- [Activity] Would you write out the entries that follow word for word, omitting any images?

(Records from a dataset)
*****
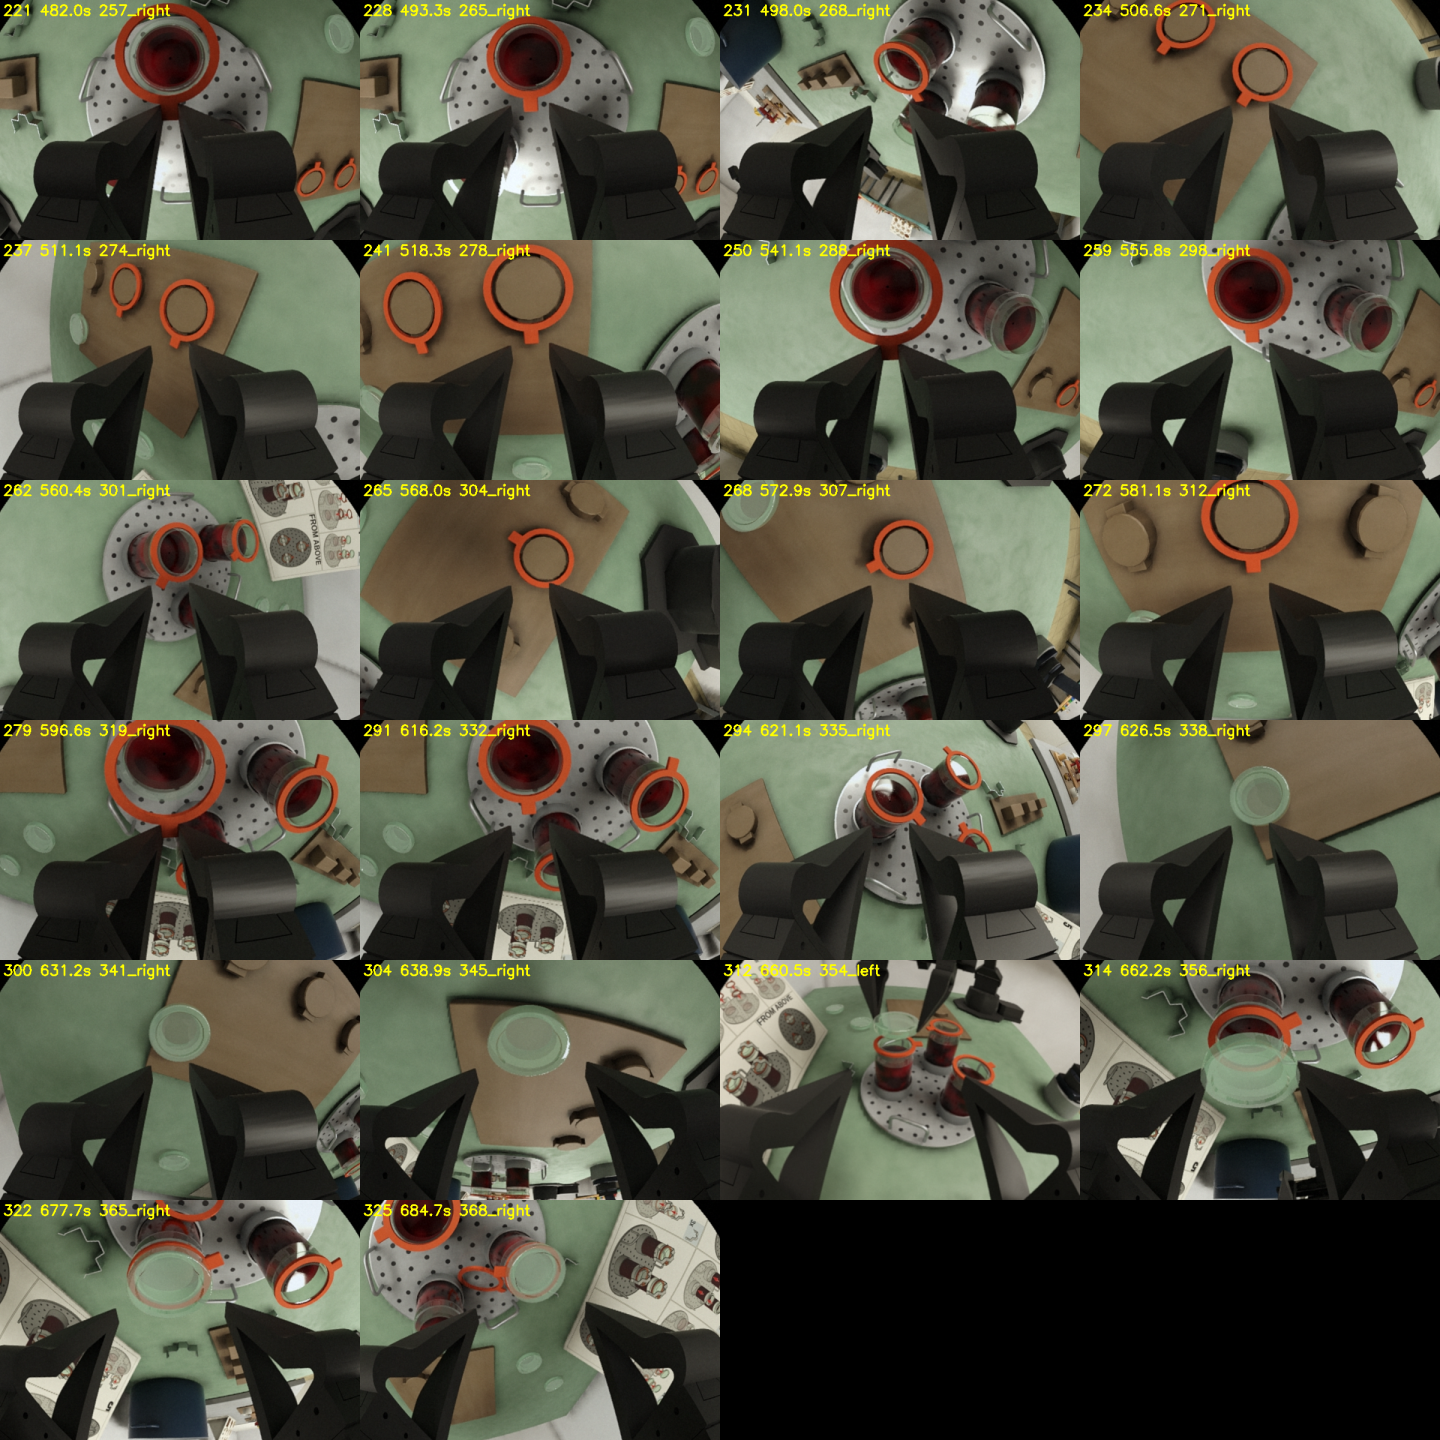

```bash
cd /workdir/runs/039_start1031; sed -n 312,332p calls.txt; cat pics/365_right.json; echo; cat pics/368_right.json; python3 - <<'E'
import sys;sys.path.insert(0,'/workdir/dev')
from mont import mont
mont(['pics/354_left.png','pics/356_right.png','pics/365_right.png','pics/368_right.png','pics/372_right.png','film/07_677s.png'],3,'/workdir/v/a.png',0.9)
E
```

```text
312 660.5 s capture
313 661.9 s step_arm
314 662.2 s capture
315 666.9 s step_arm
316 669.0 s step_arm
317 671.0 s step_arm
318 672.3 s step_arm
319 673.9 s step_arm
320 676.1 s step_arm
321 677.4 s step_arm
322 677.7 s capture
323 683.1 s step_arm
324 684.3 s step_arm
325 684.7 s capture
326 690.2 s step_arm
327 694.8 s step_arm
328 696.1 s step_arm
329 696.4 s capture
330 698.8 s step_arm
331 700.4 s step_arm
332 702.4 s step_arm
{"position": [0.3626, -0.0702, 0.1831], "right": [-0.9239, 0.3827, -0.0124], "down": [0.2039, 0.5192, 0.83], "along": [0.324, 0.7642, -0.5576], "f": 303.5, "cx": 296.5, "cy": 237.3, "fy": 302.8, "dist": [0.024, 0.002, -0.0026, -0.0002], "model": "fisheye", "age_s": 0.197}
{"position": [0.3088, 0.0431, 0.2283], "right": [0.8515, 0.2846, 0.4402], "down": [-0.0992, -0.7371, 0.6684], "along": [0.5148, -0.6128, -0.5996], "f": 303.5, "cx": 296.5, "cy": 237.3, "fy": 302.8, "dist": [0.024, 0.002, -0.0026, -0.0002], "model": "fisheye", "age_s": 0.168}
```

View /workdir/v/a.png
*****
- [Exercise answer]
```bash
cd /workdir/runs/039_start1031; sed -n 312,332p calls.txt; cat pics/365_right.json; echo; cat pics/368_right.json; python3 - <<'E'
import sys;sys.path.insert(0,'/workdir/dev')
from mont import mont
mont(['pics/354_left.png','pics/356_right.png','pics/365_right.png','pics/368_right.png','pics/372_right.png','film/07_677s.png'],3,'/workdir/v/a.png',0.9)
E
```

```text
312 660.5 s capture
313 661.9 s step_arm
314 662.2 s capture
315 666.9 s step_arm
316 669.0 s step_arm
317 671.0 s step_arm
318 672.3 s step_arm
319 673.9 s step_arm
320 676.1 s step_arm
321 677.4 s step_arm
322 677.7 s capture
323 683.1 s step_arm
324 684.3 s step_arm
325 684.7 s capture
326 690.2 s step_arm
327 694.8 s step_arm
328 696.1 s step_arm
329 696.4 s capture
330 698.8 s step_arm
331 700.4 s step_arm
332 702.4 s step_arm
{"position": [0.3626, -0.0702, 0.1831], "right": [-0.9239, 0.3827, -0.0124], "down": [0.2039, 0.5192, 0.83], "along": [0.324, 0.7642, -0.5576], "f": 303.5, "cx": 296.5, "cy": 237.3, "fy": 302.8, "dist": [0.024, 0.002, -0.0026, -0.0002], "model": "fisheye", "age_s": 0.197}
{"position": [0.3088, 0.0431, 0.2283], "right": [0.8515, 0.2846, 0.4402], "down": [-0.0992, -0.7371, 0.6684], "along": [0.5148, -0.6128, -0.5996], "f": 303.5, "cx": 296.5, "cy": 237.3, "fy": 302.8, "dist": [0.024, 0.002, -0.0026, -0.0002], "model": "fisheye", "age_s": 0.168}
```

View /workdir/v/a.png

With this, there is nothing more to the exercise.